Wellman looks into these differences in his introductory chapter
where he not only presents and describes the contents of each
chapter but also provides four common criteria for analyzing
diverse communities:"immediate kinship/friendship" (as
distinct from extended kin or friends);"contact" (the
level of interaction in a personal community); "range"
(the combination of network size and heterogeneity that jointly
increases the ability of personal communities to provide access
to a variety of resources and to other social milieus);
"intimacy" (special mutual relationships with a
voluntary investment). These four criteria, in the introduction,
become range, availability, composition, and densely knit
kin/sparsely knit friends in chapter 2 but appear as a
more-or-less simple recoding of the same variables.
These are
the four "tools" that apply throughout the work and are
fundamental in building up a solid argument that
"community" cannot be identified with
"neighborhood" but instead with social networks. In
constructing this argument based on empirical data and structural
analysis, the authors, and Wellman in particular, thoroughly
demolish more classic and non-empirically-based theories of
community and their often-pessimistic views of modern society.

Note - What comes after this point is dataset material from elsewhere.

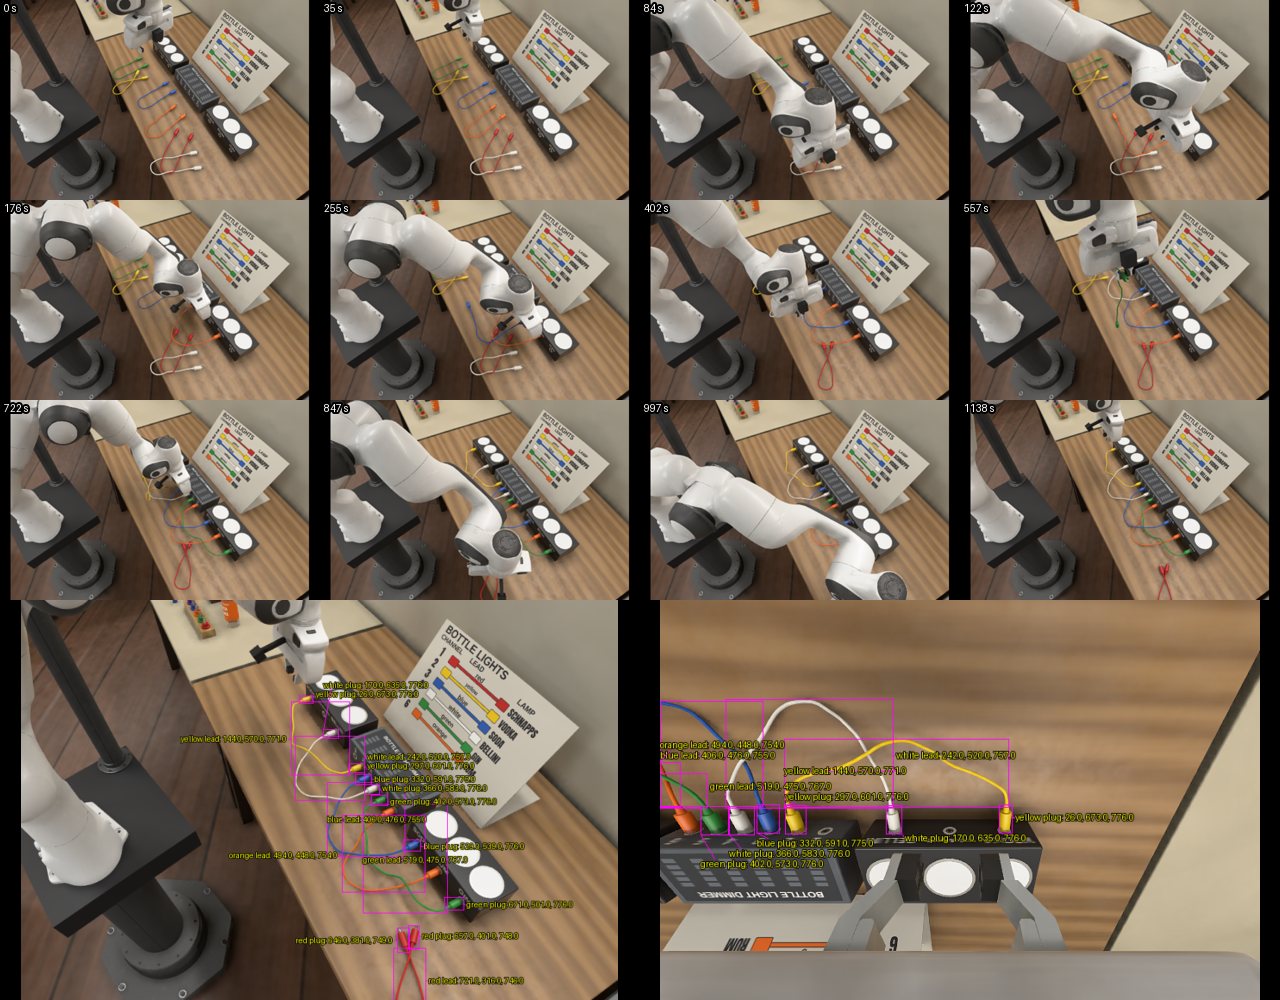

Indeed, the same tools that serve to demolish classic conceptions
of community and to construct a new theory of community, prove
their worth by being able to analyze "cyber"
communities and show that "computer networks are social
networks," which has now become the well-known motto or
battle cry of editor Wellman ... and the subject of his last
chapter with Milena Gulia.
The book
is well constructed with a Preface for readers in a hurry that
clearly presents the book's thesis--communities are social
networks, not neighborhoods--and the contents of each chapter.
Most of the chapters begin with the discussion of a problem and
the relevant theory associated with the problem, followed by the
presentation of survey data concerning the problem, and finally
the interpretation of the data and confrontation with the theory.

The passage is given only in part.